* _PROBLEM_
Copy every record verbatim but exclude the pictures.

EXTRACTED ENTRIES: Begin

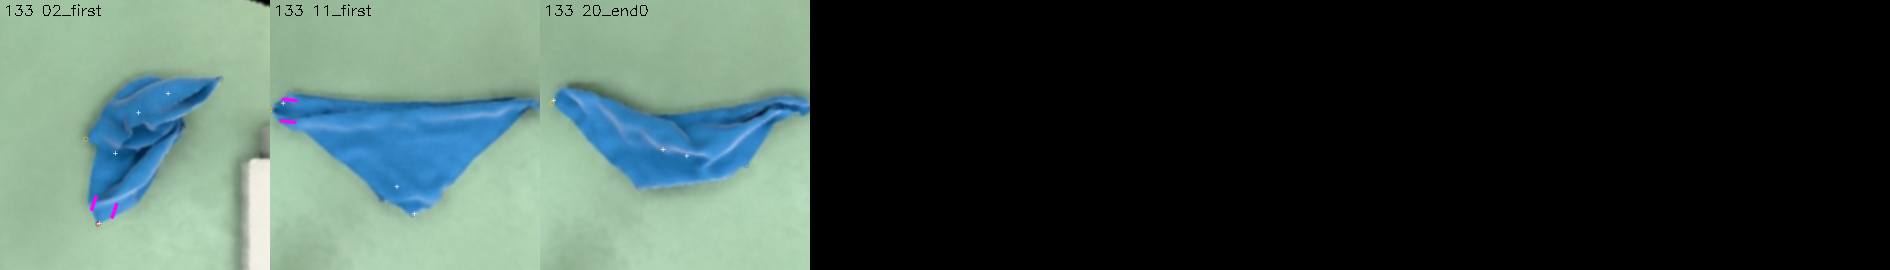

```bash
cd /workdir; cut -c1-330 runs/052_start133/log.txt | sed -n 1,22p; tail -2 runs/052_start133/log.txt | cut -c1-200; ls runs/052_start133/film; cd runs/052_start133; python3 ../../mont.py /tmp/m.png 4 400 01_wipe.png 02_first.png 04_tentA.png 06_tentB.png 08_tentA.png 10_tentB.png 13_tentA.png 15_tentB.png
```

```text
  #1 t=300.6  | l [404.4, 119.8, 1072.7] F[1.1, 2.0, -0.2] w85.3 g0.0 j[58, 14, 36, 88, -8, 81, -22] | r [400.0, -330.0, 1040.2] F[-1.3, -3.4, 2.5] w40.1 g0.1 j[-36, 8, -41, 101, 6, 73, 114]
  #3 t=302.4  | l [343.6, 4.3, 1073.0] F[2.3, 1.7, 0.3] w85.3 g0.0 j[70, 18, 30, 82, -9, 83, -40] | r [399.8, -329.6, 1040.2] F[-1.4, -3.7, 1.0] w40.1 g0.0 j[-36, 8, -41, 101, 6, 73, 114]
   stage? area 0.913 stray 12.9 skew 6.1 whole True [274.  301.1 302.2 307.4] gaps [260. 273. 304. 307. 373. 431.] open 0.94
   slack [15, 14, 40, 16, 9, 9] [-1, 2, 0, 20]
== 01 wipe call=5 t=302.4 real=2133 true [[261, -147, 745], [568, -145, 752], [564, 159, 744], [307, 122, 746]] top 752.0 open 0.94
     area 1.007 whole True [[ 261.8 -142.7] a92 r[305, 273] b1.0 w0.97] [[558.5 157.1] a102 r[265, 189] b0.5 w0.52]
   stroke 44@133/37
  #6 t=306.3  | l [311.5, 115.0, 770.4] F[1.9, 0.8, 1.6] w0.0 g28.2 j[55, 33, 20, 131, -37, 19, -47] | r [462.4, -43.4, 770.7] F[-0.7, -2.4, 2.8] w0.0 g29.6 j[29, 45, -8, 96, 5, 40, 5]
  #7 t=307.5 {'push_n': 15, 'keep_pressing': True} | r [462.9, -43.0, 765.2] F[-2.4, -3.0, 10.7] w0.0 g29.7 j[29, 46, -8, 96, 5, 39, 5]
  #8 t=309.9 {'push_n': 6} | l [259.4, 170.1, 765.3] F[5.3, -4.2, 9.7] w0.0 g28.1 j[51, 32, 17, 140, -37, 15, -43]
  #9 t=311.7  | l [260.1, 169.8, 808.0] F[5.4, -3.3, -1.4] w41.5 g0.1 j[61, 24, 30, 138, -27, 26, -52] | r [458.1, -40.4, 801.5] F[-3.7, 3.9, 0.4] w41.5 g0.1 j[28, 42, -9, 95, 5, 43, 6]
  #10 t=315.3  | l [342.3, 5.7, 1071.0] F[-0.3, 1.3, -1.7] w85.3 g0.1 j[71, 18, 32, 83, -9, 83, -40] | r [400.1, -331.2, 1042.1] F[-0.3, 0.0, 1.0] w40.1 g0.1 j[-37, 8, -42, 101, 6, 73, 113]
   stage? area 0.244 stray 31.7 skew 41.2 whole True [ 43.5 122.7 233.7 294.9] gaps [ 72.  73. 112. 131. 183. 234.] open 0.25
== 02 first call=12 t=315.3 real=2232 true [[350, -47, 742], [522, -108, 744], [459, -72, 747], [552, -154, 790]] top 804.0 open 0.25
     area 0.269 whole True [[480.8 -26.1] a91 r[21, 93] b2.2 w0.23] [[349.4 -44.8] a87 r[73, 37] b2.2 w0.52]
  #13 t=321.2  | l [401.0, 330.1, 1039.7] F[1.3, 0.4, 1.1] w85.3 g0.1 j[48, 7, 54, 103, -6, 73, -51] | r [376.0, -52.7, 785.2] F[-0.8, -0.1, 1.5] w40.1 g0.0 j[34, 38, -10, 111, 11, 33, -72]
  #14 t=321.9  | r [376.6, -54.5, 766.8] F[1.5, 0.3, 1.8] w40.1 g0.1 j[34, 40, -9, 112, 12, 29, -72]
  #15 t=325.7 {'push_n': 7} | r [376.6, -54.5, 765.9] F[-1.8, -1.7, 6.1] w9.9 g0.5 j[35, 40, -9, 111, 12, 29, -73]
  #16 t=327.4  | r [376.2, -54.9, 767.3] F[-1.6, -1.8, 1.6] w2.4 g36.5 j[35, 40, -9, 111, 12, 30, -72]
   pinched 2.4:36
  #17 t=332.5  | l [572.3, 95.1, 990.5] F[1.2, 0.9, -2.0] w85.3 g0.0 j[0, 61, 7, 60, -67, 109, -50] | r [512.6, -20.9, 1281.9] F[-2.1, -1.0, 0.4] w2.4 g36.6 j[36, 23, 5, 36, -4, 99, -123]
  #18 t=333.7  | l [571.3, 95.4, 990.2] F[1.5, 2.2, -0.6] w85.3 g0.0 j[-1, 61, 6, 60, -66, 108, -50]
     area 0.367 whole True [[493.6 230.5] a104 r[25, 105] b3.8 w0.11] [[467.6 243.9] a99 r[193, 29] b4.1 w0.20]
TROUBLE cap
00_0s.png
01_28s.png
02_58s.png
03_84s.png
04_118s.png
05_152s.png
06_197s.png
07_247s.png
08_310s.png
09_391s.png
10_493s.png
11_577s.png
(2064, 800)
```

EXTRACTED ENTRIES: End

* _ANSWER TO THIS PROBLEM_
```bash
cd /workdir; cut -c1-330 runs/052_start133/log.txt | sed -n 1,22p; tail -2 runs/052_start133/log.txt | cut -c1-200; ls runs/052_start133/film; cd runs/052_start133; python3 ../../mont.py /tmp/m.png 4 400 01_wipe.png 02_first.png 04_tentA.png 06_tentB.png 08_tentA.png 10_tentB.png 13_tentA.png 15_tentB.png
```

```text
  #1 t=300.6  | l [404.4, 119.8, 1072.7] F[1.1, 2.0, -0.2] w85.3 g0.0 j[58, 14, 36, 88, -8, 81, -22] | r [400.0, -330.0, 1040.2] F[-1.3, -3.4, 2.5] w40.1 g0.1 j[-36, 8, -41, 101, 6, 73, 114]
  #3 t=302.4  | l [343.6, 4.3, 1073.0] F[2.3, 1.7, 0.3] w85.3 g0.0 j[70, 18, 30, 82, -9, 83, -40] | r [399.8, -329.6, 1040.2] F[-1.4, -3.7, 1.0] w40.1 g0.0 j[-36, 8, -41, 101, 6, 73, 114]
   stage? area 0.913 stray 12.9 skew 6.1 whole True [274.  301.1 302.2 307.4] gaps [260. 273. 304. 307. 373. 431.] open 0.94
   slack [15, 14, 40, 16, 9, 9] [-1, 2, 0, 20]
== 01 wipe call=5 t=302.4 real=2133 true [[261, -147, 745], [568, -145, 752], [564, 159, 744], [307, 122, 746]] top 752.0 open 0.94
     area 1.007 whole True [[ 261.8 -142.7] a92 r[305, 273] b1.0 w0.97] [[558.5 157.1] a102 r[265, 189] b0.5 w0.52]
   stroke 44@133/37
  #6 t=306.3  | l [311.5, 115.0, 770.4] F[1.9, 0.8, 1.6] w0.0 g28.2 j[55, 33, 20, 131, -37, 19, -47] | r [462.4, -43.4, 770.7] F[-0.7, -2.4, 2.8] w0.0 g29.6 j[29, 45, -8, 96, 5, 40, 5]
  #7 t=307.5 {'push_n': 15, 'keep_pressing': True} | r [462.9, -43.0, 765.2] F[-2.4, -3.0, 10.7] w0.0 g29.7 j[29, 46, -8, 96, 5, 39, 5]
  #8 t=309.9 {'push_n': 6} | l [259.4, 170.1, 765.3] F[5.3, -4.2, 9.7] w0.0 g28.1 j[51, 32, 17, 140, -37, 15, -43]
  #9 t=311.7  | l [260.1, 169.8, 808.0] F[5.4, -3.3, -1.4] w41.5 g0.1 j[61, 24, 30, 138, -27, 26, -52] | r [458.1, -40.4, 801.5] F[-3.7, 3.9, 0.4] w41.5 g0.1 j[28, 42, -9, 95, 5, 43, 6]
  #10 t=315.3  | l [342.3, 5.7, 1071.0] F[-0.3, 1.3, -1.7] w85.3 g0.1 j[71, 18, 32, 83, -9, 83, -40] | r [400.1, -331.2, 1042.1] F[-0.3, 0.0, 1.0] w40.1 g0.1 j[-37, 8, -42, 101, 6, 73, 113]
   stage? area 0.244 stray 31.7 skew 41.2 whole True [ 43.5 122.7 233.7 294.9] gaps [ 72.  73. 112. 131. 183. 234.] open 0.25
== 02 first call=12 t=315.3 real=2232 true [[350, -47, 742], [522, -108, 744], [459, -72, 747], [552, -154, 790]] top 804.0 open 0.25
     area 0.269 whole True [[480.8 -26.1] a91 r[21, 93] b2.2 w0.23] [[349.4 -44.8] a87 r[73, 37] b2.2 w0.52]
  #13 t=321.2  | l [401.0, 330.1, 1039.7] F[1.3, 0.4, 1.1] w85.3 g0.1 j[48, 7, 54, 103, -6, 73, -51] | r [376.0, -52.7, 785.2] F[-0.8, -0.1, 1.5] w40.1 g0.0 j[34, 38, -10, 111, 11, 33, -72]
  #14 t=321.9  | r [376.6, -54.5, 766.8] F[1.5, 0.3, 1.8] w40.1 g0.1 j[34, 40, -9, 112, 12, 29, -72]
  #15 t=325.7 {'push_n': 7} | r [376.6, -54.5, 765.9] F[-1.8, -1.7, 6.1] w9.9 g0.5 j[35, 40, -9, 111, 12, 29, -73]
  #16 t=327.4  | r [376.2, -54.9, 767.3] F[-1.6, -1.8, 1.6] w2.4 g36.5 j[35, 40, -9, 111, 12, 30, -72]
   pinched 2.4:36
  #17 t=332.5  | l [572.3, 95.1, 990.5] F[1.2, 0.9, -2.0] w85.3 g0.0 j[0, 61, 7, 60, -67, 109, -50] | r [512.6, -20.9, 1281.9] F[-2.1, -1.0, 0.4] w2.4 g36.6 j[36, 23, 5, 36, -4, 99, -123]
  #18 t=333.7  | l [571.3, 95.4, 990.2] F[1.5, 2.2, -0.6] w85.3 g0.0 j[-1, 61, 6, 60, -66, 108, -50]
     area 0.367 whole True [[493.6 230.5] a104 r[25, 105] b3.8 w0.11] [[467.6 243.9] a99 r[193, 29] b4.1 w0.20]
TROUBLE cap
00_0s.png
01_28s.png
02_58s.png
03_84s.png
04_118s.png
05_152s.png
06_197s.png
07_247s.png
08_310s.png
09_391s.png
10_493s.png
11_577s.png
(2064, 800)
```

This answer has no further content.